“That’s because she was and she didn’t want me to know it. Probably something about this new job she won’t tell me about, which makes me think it’s dangerous or illegal.”
“And the credit card?”
“Is mine. I let her keep it after she lost her last job. She went from constantly trying to return it to saying she needed it for a little while longer.”
I frown. “Do you think it’s drugs?”
Everleigh blows out a heavy breath. “Knowing Della, it’s something worse than drugs.”
“What could be worse than drugs?”
“Whatever it is, I’ll get to the bottom of it. Anyway, is everything okay with the baby? My mom…” Her voice trails off, and she swallows hard, looking away as she wraps her arms around herself. “Asylum took me from my mom and stuck her in a private hospital, then had another woman raise me. It was the man who I refuse to call my father. Sloane Eddiswood.”
I stare at her in horror.
Her eyes flick to me, and seeing my horror, she smiles faintly. “Awful, huh? All the time we couldn’t find you, I kept thinking that they would do the same to you and your baby.”
I curve an arm protectively around my belly as I try desperately not to imagine someone taking my baby. “I hear it, but I struggle to believe it.”
“I know,” she says. “I wrote a victim impact statement for the prosecutor to read to the jury. Maybe when people hear what Sloane did to my mom and me, it’ll mean he gets to experience, firsthand, what it feels like to be locked up.”
I was terrified when I first found out I was pregnant. Not for me, but what it would mean for my child.

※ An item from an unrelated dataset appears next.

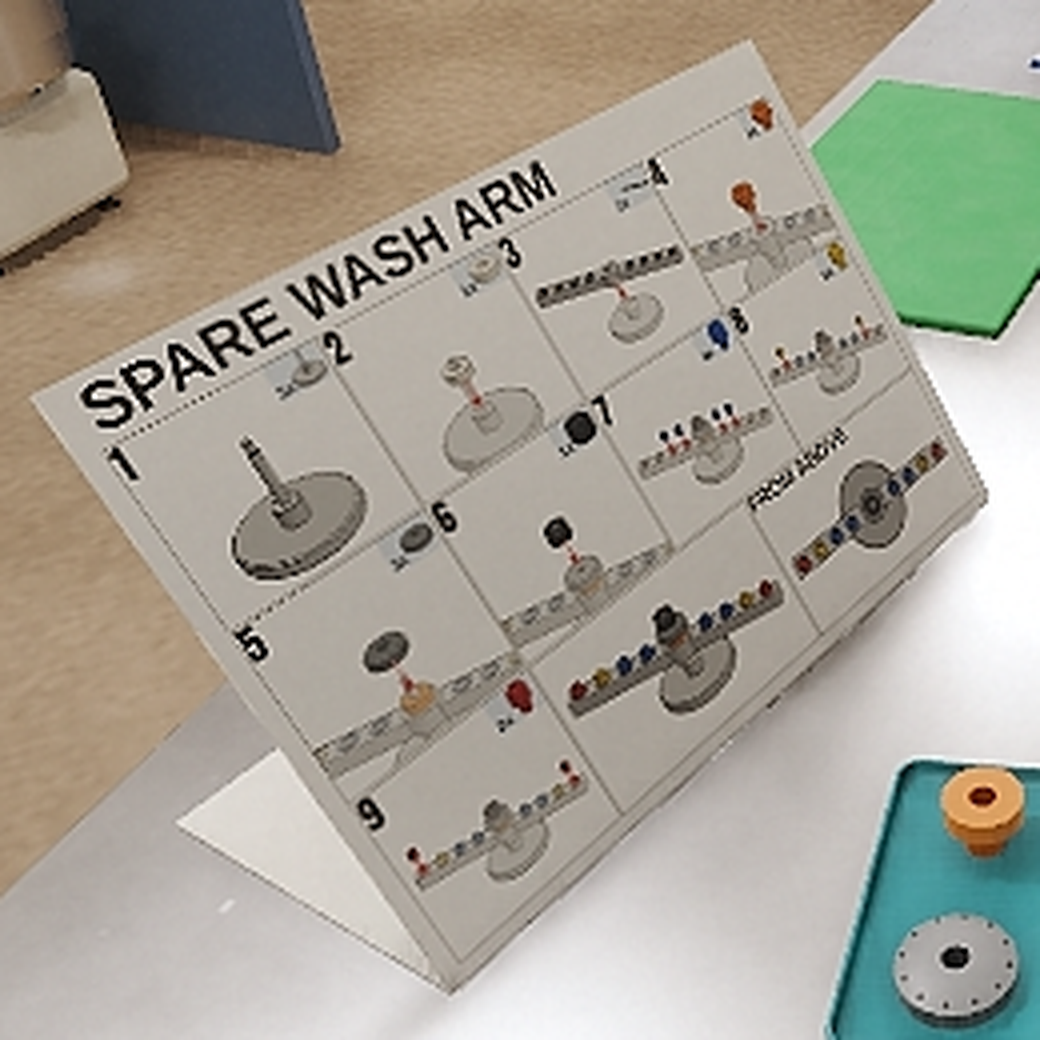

The odds of me giving birth to an omega are sky high. When my omega mom and alpha dad found out they were pregnant with me, everyone expected I would be an omega. An omega and alpha union only ever result in an omega child, or very rarely, an alpha.
I kept thinking about what would happen to my child if I gave birth while caged by an alpha like Nathaniel Lang, who viewed me as his appreciating asset.
“We should get to the party,” I say, more so I have an excuse to stop thinking of such a horrifying future that could so easily have been a reality.
“Do you think he’ll go to jail?” Everleigh asks before I can walk out. Her expression is distant as she looks at me. “I try to imagine him in jail and I can’t. I keep thinking he’ll get away with it.”
So do I.
It’s why I’m so determined to get to Dexter Pieter. He will change things in the city. And if he’s involved? Then maybe when I meet with him, I should remember to take my knife.
Just in case.
Chapter 19
Resa
The party is in full flow when I step into the ballroom.
When I see how many people there are, I almost wish I hadn’t been in so much of a hurry to leave Everleigh, who might want to talk about things I’m not ready to talk about with anyone.
The party is to celebrate the soon to be open Ever Safe location. From the brief snatches of conversation I pick up, it’s in the last phase of construction. In under a month, the city will have another Pack Ashe owned free heat clinic, with another to follow two months later.
It’s like they’re planning to fill the city with Ever Safe clinics the way they’re throwing them up. If they’re doing it for Everleigh, and for omegas who won’t have to worry about an alpha sneaking into their heat suite like what happened to me, then maybe I might learn to like alphas after all.
No promises, but maybe.
Reporters sip on glasses of champagne as betas and alphas mingle. I’m not getting a whiff of omega scents, but with potent alpha pheromones dominating, there’s a reason for that.
Somewhere in this mass of bodies, Vaughn, Garrison, and Roman are weaving through the crowds. They must do this stuff all the time, yet they spent the forty-minute drive here talking it out like it was their first time.
Blaine would be in the back of the room, tucked in a corner, but still alert.
And hiding his scars, I’d thought when I caught him tugging the sleeve of his shirt down over the back of his right hand.